Beslissing met betrekking tot de overige in beslag genomen goederen
Het hof zal met betrekking tot de in beslag genomen 2 biljetten van 10 euro, het biljet van 5 euro en het geldbedrag van 36,45 euro, waarvan de advocaat-generaal de verbeurdverklaring heeft gevorderd, geen beslissing nemen, omdat uit het onderzoek ter terechtzitting is gebleken dat verdachte daarvan afstand heeft gedaan.
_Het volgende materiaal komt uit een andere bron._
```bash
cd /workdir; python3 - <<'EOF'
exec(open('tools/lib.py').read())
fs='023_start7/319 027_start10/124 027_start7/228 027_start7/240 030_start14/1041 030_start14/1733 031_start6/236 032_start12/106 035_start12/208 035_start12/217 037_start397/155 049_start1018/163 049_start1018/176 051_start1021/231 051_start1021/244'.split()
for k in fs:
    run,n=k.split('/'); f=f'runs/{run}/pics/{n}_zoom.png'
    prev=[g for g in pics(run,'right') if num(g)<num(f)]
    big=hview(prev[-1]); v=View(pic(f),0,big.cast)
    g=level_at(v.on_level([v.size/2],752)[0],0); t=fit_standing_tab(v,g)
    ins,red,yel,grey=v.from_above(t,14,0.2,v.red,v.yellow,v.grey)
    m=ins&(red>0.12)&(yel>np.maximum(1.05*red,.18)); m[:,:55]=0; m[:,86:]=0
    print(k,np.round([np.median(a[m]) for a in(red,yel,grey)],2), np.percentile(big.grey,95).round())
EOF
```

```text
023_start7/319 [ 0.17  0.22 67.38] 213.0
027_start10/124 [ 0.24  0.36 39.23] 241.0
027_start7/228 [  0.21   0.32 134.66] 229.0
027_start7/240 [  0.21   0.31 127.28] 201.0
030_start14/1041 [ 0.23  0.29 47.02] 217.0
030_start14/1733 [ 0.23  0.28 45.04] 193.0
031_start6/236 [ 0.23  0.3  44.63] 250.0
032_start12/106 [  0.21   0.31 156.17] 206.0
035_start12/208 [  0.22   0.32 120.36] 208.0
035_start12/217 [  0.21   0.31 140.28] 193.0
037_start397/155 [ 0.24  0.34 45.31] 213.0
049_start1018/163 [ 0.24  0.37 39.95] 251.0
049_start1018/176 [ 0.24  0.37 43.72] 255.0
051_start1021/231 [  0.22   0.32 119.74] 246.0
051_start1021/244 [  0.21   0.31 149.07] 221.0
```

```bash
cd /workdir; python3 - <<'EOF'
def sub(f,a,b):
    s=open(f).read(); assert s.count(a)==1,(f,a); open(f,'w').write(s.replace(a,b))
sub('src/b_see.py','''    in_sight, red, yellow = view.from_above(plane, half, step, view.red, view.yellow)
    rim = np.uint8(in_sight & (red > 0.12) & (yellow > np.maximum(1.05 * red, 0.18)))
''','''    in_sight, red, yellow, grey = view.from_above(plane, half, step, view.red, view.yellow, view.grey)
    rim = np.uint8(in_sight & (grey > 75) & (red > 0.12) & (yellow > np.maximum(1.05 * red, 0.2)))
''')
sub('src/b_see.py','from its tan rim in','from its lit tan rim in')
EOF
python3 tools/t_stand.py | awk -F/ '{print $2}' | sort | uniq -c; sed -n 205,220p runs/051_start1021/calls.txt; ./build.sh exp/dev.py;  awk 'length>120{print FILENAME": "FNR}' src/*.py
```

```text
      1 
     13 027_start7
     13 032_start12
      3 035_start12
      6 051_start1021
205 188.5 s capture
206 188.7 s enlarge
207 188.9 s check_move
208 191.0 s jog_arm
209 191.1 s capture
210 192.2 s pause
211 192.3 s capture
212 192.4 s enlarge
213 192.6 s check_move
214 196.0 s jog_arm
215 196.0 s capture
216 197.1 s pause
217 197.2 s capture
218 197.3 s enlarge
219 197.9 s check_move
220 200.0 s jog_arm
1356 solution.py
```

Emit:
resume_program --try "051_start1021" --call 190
Toepassing van wetsartikelen
Het hof heeft gelet op de artikelen 14a, 14b, 14c, 36b, 36c, 57 en 63 van het Wetboek van Strafrecht en de artikelen 2 en 10 van de Opiumwet, zoals deze artikelen golden ten tijde van het bewezen verklaarde.
De uitspraak
HET HOF,
RECHT DOENDE OP HET HOGER BEROEP:
vernietigt het vonnis, waarvan beroep, en opnieuw recht doende:
verklaart het verdachte onder 1, 2, 3 en 4 ten laste gelegde bewezen en kwalificeert dit als hiervoor vermeld en verklaart deze feiten en verdachte strafbaar;
verklaart niet bewezen hetgeen aan verdachte als voormeld onder 1, 2, 3 en 4 meer of anders is ten laste gelegd dan hierboven als bewezen is aangenomen en spreekt verdachte daarvan vrij;
veroordeelt verdachte [verdachte] tot gevangenisstraf voor de duur van drie maanden;
beveelt, dat de gevangenisstraf niet zal worden ten uitvoer gelegd, tenzij de rechter later anders mocht gelasten op grond, dat de veroordeelde zich voor het einde van een proeftijd van twee jaren aan een strafbaar feit heeft schuldig gemaakt;
beveelt dat de tijd door de veroordeelde vóór de tenuitvoerlegging van deze uitspraak in verzekering doorgebracht, bij de eventuele uitvoering van de voorwaardelijk opgelegde gevangenisstraf geheel in mindering wordt gebracht;
verklaart aan het verkeer onttrokken:
- 6 Stk bolletjes drugs bruin (heroïne);
- 6 Stk bolletjes drugs wit (cocaïne);
- 9 Stk bolletjes drugs wit (cocaïne);
gelast de teruggave aan verdachte van:
- 1 Stk mobiele telefoon grijs Philips 162;
- 1 Stk mobiele telefoon Motorola met koord;
- 1 Stk EUR 1,00 munt;
- 7 Stk EUR 50,00 biljet;
- 8 Stk EUR 20,00 biljet;
- 16 Stk EUR 10,00 biljet;
- 1 Stk EUR 50,00 biljet;
- 2 Stk briefjes met mobiele telefoonnummers.
Dit arrest is aldus gewezen door mr. O. Anjewierden, voorzitter, mr. G.M. Meijer-Campfens en mr. G.J. Niezink, in tegenwoordigheid van S. van Krugten als griffier, zijnde mr. O. Anjewierden en mr. G.J. Niezink buiten staat dit arrest mede te ondertekenen.